Au sommaire de ce livre, les œuvres de cinq écrivains que l’on rapproche rarement. L’Algérien Rachid Boudjedra, le Belge Henry Bauchau, l’Ivoirien Ahmadou Kourouma, le Marocain Driss Chraïbi et le Québécois Hubert Aquin.

Cinq écrivains francophones, cinq territoires, tous différents à maints égards. Cinq styles également mais cinq tentatives, homologues, pour dire en français hors de France des Histoires et des destins pris dans des situations occultées par les discours dominants.

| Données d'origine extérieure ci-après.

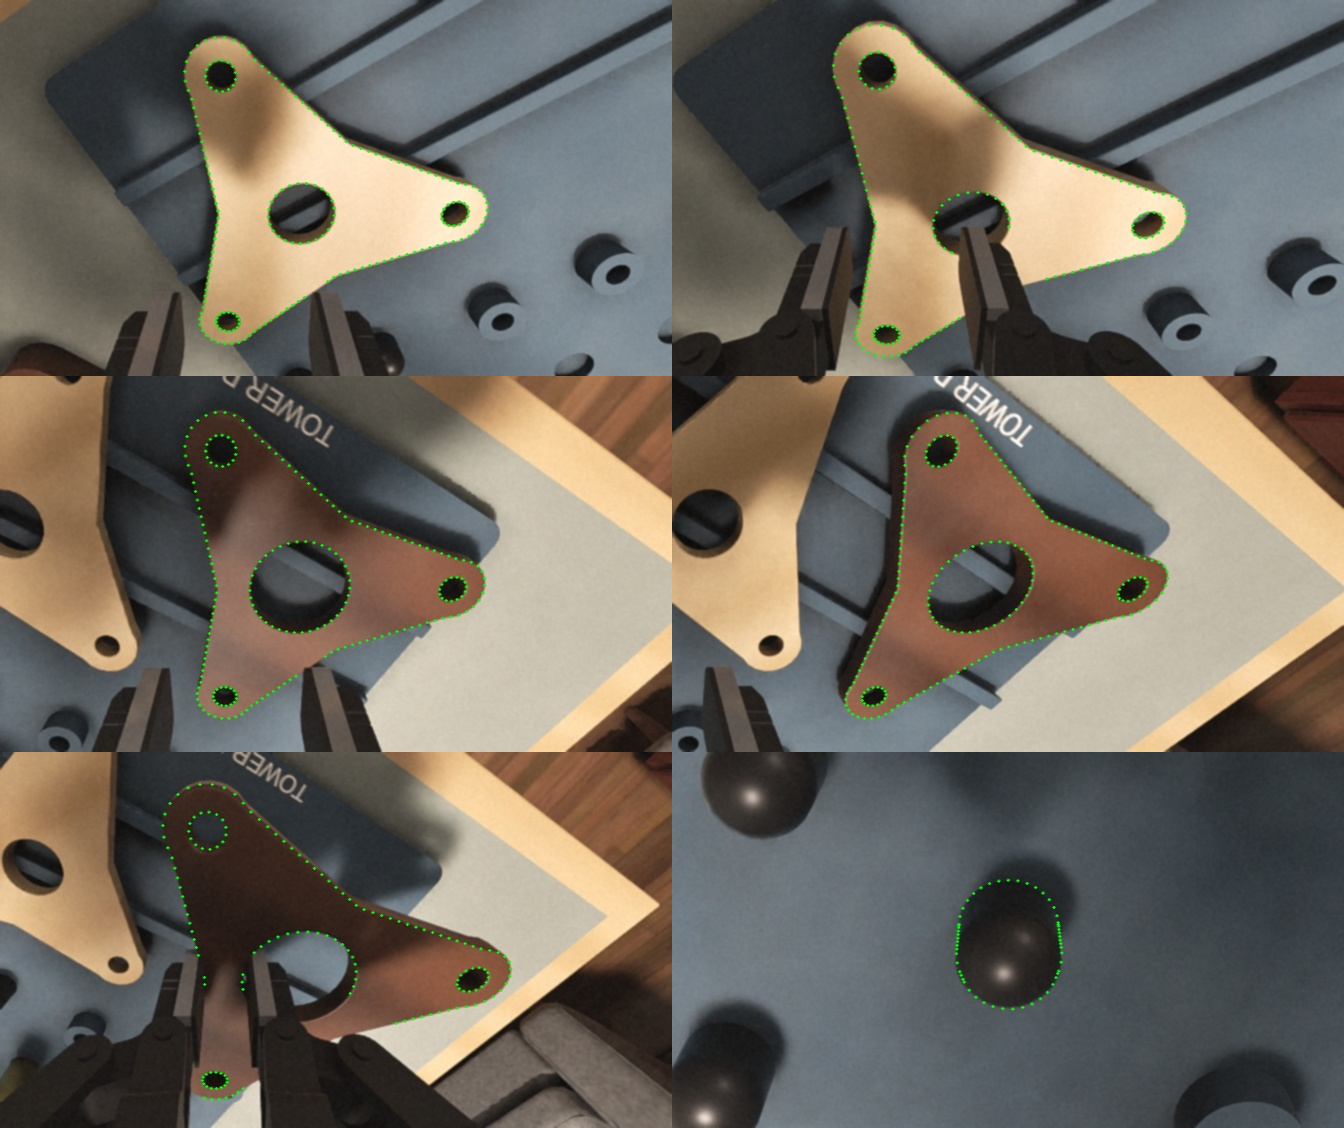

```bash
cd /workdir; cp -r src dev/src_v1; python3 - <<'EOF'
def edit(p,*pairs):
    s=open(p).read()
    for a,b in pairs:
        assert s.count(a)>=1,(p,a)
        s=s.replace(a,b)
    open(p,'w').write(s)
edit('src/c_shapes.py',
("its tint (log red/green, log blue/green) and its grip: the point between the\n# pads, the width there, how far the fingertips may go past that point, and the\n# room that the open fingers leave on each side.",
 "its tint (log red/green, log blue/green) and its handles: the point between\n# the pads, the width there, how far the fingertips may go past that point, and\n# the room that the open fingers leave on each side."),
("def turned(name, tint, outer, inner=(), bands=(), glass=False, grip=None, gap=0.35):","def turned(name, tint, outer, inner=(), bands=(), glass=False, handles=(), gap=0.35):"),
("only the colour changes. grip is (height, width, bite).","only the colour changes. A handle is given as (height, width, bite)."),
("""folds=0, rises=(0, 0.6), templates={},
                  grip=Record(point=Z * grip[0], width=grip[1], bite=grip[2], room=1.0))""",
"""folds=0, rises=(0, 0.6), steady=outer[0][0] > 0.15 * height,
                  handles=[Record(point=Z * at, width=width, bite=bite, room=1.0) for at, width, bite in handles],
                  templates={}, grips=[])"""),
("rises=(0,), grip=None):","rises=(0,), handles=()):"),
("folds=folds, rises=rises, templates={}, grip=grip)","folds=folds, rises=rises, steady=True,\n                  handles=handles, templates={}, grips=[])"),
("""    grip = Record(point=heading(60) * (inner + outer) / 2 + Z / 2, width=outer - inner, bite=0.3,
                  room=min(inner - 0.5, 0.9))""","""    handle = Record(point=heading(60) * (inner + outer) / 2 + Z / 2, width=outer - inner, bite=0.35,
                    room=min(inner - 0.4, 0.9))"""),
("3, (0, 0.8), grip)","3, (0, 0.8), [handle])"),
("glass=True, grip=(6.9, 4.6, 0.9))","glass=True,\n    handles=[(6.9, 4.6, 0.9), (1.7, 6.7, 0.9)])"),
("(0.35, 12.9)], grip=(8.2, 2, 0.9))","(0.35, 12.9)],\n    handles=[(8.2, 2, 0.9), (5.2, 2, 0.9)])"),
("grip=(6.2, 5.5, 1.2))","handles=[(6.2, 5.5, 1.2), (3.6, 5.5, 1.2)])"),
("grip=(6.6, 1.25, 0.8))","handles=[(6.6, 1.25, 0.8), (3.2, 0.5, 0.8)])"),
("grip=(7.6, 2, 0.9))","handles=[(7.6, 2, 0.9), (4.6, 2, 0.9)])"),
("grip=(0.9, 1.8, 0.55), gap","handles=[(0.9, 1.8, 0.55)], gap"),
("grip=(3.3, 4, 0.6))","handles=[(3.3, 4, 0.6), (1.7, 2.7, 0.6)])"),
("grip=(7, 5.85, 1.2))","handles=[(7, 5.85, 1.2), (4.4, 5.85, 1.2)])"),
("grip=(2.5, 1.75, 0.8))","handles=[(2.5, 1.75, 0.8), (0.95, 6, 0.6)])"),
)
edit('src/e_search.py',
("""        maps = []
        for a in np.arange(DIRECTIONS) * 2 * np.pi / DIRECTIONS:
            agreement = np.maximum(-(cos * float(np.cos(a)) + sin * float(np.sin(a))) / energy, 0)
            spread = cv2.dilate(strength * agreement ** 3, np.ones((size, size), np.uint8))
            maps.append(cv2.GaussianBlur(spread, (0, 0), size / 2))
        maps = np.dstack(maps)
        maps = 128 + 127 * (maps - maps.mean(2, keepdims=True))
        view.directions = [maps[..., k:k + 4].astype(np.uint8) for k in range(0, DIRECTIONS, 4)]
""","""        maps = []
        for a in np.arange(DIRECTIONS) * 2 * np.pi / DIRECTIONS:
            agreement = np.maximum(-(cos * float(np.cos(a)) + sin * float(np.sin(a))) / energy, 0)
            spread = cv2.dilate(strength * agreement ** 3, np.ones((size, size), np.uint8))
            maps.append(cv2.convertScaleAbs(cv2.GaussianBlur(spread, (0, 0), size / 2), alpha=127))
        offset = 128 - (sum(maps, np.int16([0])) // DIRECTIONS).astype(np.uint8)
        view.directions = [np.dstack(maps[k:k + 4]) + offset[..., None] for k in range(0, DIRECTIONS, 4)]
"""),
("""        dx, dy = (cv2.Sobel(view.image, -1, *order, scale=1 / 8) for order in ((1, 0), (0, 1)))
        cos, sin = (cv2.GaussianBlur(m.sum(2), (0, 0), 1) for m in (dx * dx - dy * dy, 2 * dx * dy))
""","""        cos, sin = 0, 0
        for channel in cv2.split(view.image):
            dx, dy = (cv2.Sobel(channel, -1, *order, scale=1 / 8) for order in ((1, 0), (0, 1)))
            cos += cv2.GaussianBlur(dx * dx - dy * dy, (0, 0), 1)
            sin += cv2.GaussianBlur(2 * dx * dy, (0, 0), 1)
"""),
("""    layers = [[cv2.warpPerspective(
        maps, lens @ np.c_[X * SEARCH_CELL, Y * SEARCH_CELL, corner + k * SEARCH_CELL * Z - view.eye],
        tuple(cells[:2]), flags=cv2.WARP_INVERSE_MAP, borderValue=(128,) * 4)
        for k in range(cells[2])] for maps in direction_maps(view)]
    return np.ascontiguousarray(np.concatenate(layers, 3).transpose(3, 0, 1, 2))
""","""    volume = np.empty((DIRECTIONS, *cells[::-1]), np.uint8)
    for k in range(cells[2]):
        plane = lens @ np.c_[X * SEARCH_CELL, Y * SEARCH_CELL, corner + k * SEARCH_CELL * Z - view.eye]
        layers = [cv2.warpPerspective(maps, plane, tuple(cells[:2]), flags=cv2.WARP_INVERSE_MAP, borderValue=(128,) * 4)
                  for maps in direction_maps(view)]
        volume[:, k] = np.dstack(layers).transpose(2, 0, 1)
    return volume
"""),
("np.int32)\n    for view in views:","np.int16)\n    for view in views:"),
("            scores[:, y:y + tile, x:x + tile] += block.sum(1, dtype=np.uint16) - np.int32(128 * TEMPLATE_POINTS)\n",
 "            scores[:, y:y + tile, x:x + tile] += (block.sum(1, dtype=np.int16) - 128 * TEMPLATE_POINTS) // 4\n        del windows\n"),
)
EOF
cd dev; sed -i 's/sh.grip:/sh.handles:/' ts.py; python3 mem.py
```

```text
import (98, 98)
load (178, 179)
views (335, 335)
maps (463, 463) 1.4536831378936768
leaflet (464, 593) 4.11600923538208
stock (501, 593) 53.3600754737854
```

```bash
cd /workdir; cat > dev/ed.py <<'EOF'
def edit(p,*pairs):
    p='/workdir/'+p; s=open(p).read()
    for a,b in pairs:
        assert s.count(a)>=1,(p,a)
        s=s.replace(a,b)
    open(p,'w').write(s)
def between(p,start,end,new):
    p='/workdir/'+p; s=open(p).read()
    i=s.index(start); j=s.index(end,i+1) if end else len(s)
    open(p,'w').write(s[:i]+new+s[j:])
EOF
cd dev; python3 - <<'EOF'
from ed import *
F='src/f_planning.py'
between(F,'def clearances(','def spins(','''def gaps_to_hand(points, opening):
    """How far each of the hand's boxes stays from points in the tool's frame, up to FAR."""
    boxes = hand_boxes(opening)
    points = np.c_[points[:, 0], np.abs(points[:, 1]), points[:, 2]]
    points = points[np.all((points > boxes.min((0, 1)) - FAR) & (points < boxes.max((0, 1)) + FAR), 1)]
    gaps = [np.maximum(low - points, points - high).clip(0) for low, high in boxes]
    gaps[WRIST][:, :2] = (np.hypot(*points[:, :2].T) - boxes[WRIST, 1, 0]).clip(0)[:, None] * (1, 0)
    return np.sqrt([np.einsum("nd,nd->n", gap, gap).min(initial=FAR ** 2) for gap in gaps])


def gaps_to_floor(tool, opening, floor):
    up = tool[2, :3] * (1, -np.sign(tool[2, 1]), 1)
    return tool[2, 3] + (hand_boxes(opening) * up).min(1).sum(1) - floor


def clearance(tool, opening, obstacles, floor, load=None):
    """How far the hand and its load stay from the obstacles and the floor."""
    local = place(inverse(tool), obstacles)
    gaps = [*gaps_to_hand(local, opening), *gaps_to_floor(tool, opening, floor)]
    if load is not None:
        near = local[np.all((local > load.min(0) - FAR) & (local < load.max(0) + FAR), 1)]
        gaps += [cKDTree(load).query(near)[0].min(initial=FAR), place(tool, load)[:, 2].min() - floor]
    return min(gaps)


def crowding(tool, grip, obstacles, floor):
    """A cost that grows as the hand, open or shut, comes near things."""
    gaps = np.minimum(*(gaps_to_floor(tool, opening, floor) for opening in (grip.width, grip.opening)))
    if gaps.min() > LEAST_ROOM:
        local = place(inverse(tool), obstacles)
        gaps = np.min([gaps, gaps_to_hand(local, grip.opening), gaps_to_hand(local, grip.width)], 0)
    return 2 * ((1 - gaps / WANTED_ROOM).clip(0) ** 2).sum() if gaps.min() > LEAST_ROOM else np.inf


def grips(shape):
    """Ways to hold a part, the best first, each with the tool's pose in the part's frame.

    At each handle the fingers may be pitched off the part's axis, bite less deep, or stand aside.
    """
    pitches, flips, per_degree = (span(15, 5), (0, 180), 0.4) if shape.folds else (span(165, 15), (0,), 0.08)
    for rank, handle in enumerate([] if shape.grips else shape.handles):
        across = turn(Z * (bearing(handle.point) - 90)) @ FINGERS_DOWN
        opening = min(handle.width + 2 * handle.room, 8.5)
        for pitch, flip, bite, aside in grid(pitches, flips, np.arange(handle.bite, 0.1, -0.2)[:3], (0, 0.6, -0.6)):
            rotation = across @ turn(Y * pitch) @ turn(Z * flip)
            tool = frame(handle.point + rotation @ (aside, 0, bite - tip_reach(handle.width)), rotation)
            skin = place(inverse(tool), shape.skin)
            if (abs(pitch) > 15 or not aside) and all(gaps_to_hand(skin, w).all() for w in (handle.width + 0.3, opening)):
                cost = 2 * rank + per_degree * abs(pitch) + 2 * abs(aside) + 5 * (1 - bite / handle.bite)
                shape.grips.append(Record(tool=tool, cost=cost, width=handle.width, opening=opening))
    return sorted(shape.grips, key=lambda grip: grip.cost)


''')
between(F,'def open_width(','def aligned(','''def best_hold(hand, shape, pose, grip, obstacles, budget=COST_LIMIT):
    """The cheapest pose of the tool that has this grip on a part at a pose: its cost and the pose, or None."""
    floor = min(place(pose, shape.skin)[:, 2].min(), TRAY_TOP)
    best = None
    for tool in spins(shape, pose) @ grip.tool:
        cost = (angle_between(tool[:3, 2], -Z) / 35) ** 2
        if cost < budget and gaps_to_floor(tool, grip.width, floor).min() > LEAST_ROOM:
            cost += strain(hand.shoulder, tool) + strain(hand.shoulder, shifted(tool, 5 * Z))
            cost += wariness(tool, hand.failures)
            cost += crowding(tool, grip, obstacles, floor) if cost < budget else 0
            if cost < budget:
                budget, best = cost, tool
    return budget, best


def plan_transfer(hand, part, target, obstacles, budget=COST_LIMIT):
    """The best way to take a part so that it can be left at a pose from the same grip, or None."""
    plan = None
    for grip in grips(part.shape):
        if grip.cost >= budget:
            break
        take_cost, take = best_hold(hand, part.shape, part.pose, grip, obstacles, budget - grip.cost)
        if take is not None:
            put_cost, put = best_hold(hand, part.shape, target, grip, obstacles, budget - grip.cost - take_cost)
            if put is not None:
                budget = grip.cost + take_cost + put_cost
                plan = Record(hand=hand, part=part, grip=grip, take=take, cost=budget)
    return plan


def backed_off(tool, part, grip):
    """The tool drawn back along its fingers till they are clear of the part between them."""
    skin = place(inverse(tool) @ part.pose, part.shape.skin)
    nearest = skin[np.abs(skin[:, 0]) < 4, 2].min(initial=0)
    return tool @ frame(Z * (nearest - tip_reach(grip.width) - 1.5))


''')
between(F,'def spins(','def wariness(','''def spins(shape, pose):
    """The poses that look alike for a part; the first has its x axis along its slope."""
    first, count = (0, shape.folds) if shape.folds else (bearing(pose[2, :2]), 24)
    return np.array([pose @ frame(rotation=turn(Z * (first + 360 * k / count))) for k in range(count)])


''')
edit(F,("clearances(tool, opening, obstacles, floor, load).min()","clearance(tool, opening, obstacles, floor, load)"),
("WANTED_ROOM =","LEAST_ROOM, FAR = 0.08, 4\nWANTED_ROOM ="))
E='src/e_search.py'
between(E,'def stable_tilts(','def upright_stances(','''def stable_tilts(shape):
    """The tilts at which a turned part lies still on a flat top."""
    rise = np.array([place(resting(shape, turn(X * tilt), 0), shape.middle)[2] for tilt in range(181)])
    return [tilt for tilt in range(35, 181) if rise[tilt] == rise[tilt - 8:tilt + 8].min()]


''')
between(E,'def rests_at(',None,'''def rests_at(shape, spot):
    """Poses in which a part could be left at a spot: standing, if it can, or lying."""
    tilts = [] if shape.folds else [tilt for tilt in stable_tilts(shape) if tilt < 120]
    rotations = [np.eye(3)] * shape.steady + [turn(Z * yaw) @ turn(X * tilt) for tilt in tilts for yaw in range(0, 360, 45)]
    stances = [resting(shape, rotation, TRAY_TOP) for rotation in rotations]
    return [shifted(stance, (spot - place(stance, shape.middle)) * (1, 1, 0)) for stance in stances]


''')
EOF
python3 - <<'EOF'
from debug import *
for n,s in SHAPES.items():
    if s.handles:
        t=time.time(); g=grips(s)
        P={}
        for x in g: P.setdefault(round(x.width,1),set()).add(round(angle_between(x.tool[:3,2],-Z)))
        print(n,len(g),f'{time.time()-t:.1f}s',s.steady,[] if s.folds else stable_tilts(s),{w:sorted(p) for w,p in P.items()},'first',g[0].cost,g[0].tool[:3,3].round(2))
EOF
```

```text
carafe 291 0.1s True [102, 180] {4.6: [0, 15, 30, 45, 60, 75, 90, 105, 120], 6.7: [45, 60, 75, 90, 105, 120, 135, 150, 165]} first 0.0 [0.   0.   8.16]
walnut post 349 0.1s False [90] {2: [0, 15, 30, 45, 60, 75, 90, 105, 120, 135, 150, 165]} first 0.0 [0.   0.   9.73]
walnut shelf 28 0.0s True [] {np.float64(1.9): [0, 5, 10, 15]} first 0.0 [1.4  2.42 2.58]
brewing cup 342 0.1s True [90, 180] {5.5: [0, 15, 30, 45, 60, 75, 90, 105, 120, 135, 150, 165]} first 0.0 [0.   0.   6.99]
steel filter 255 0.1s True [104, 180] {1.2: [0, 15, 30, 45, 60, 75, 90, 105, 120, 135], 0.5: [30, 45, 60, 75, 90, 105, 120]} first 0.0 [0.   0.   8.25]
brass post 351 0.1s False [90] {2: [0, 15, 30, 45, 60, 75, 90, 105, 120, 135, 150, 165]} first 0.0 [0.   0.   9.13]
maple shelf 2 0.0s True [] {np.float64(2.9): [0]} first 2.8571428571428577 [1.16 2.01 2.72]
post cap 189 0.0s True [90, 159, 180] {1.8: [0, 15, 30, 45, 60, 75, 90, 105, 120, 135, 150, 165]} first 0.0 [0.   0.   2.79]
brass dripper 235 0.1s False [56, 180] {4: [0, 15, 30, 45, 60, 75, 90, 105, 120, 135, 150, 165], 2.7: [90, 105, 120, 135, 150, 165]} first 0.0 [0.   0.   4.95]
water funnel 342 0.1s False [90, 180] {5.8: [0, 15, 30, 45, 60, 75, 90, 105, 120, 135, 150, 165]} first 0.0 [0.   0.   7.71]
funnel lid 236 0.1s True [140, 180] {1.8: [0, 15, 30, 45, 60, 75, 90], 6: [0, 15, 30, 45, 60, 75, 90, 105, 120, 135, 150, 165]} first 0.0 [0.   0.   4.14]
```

À la croisée des théories sémiotique, herméneutique, philosophique et postcoloniale, cette étude transversale montre que les fictions francophones proposent souvent, et de façon comparable, une refonte des paradigmes des imaginaires en s’efforçant d’imprimer un cours nouveau à l’Histoire comme aux façons de la dire.

Dès le xixe siècle et Charles De Coster, les romans francophones se sont adossés à l’Histoire pour la réinterpréter. Dissidence, désir de réappropriation et d’invention de nouveaux langages ont été ainsi à l’ordre du jour de façons de dire – et de faire vivre – des identités singulières, minorisées. Leur confrontation avec les Histoires monumentales, anglaise ou française par exemple, et leurs discours, créait une irrésolution. Ces textes la transformèrent en invention d’un transcendant d’un autre ordre, tout sauf monolithique.

Ce livre montre que les romans francophones construisent un éventail de savoirs et d’images à même de corriger falsifications, oublis et silences de l’Histoire monumentale. Chaos, absurdité, voire folie, ne débouchent pas forcément sur du nihilisme. La fictionnalisation du réel dans les espaces francophones ne s’arrête donc pas au constat de la négativité mais commence en ce point aveugle.

Où l’on voit que de ces « périphéries », auxquelles on aimerait réduire les littératures francophones, naissent des œuvres inventives, qui sont précisément le fruit des marges, et la nécessité de créer d’autres formes d’approches du fait littéraire et des œuvres.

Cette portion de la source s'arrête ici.